Ed Lockhart 1 Reputation point
2020-10-15T14:17:48.233+00:00

I have produced a model that is deployed as an ACI, which I can send data to via the REST API in python using the code described here (https://learn.microsoft.com/en-us/azure/machine-learning/how-to-consume-web-service?tabs=python#call-the-service-python).

However I have ran into a problem producing a PowerBI compatible endpoint which requires an inference schema described here (https://learn.microsoft.com/en-us/azure/machine-learning/how-to-deploy-advanced-entry-script#power-bi-compatible-endpoint).
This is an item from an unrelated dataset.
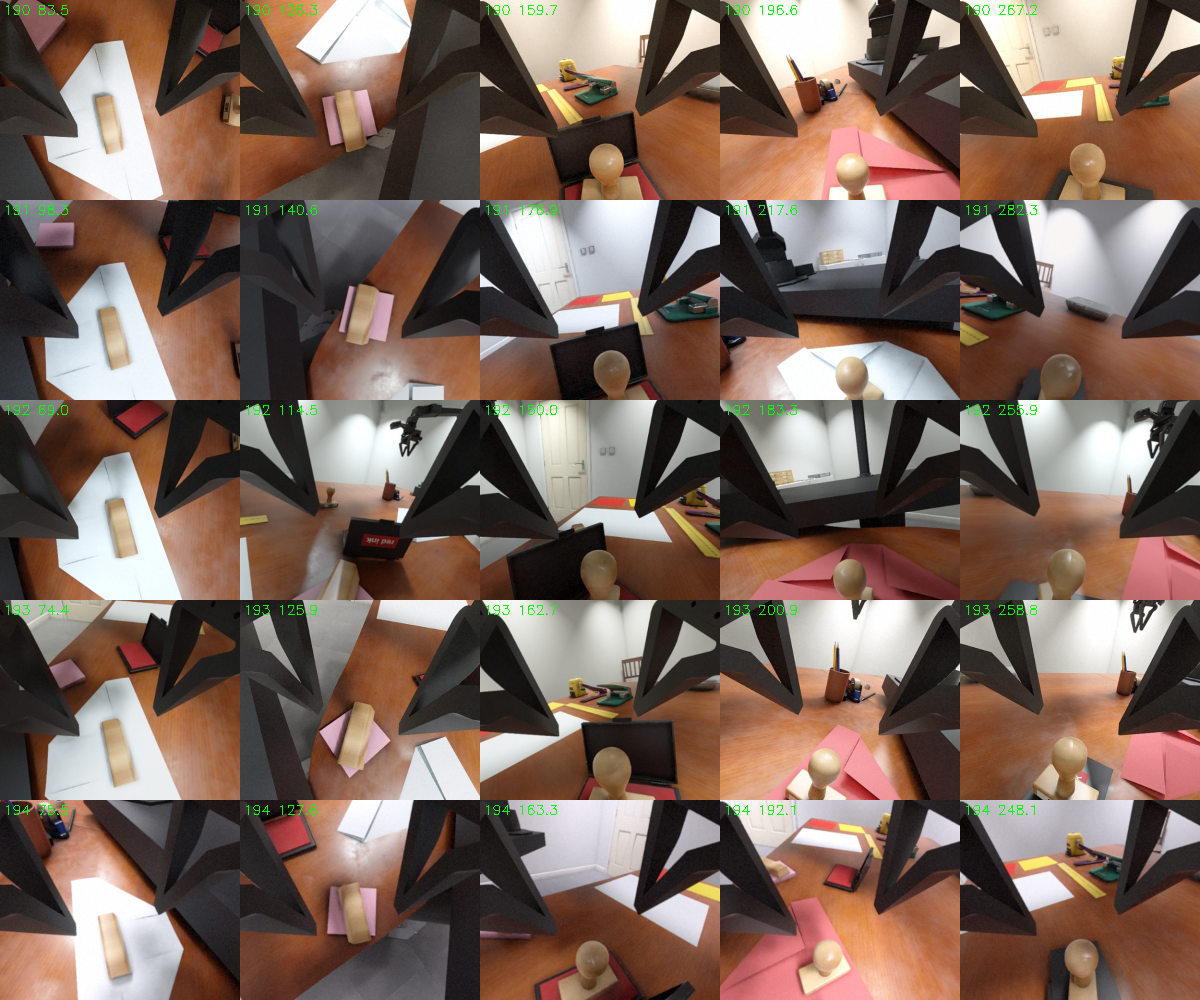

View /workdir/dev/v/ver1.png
I have adapted the input samples as required and the deployment goes ahead fine and is displayed as healthy. Checking the JSON, all seems fine with the schema. However when I try to send some data using the first script using the REST API, all that is returned is "list index out of range". All that has changed is the addition of the inference schema entry script.

Any idea what might be causing this error? I have tried to change a variety of things to do with the data being sent and the entry script but it always ends with the same error.

Thanks

EDIT:

I should also clarify that the model returns a probability output of each class using a wrapper for .predict() which works fine before adding this PowerBI compatibility.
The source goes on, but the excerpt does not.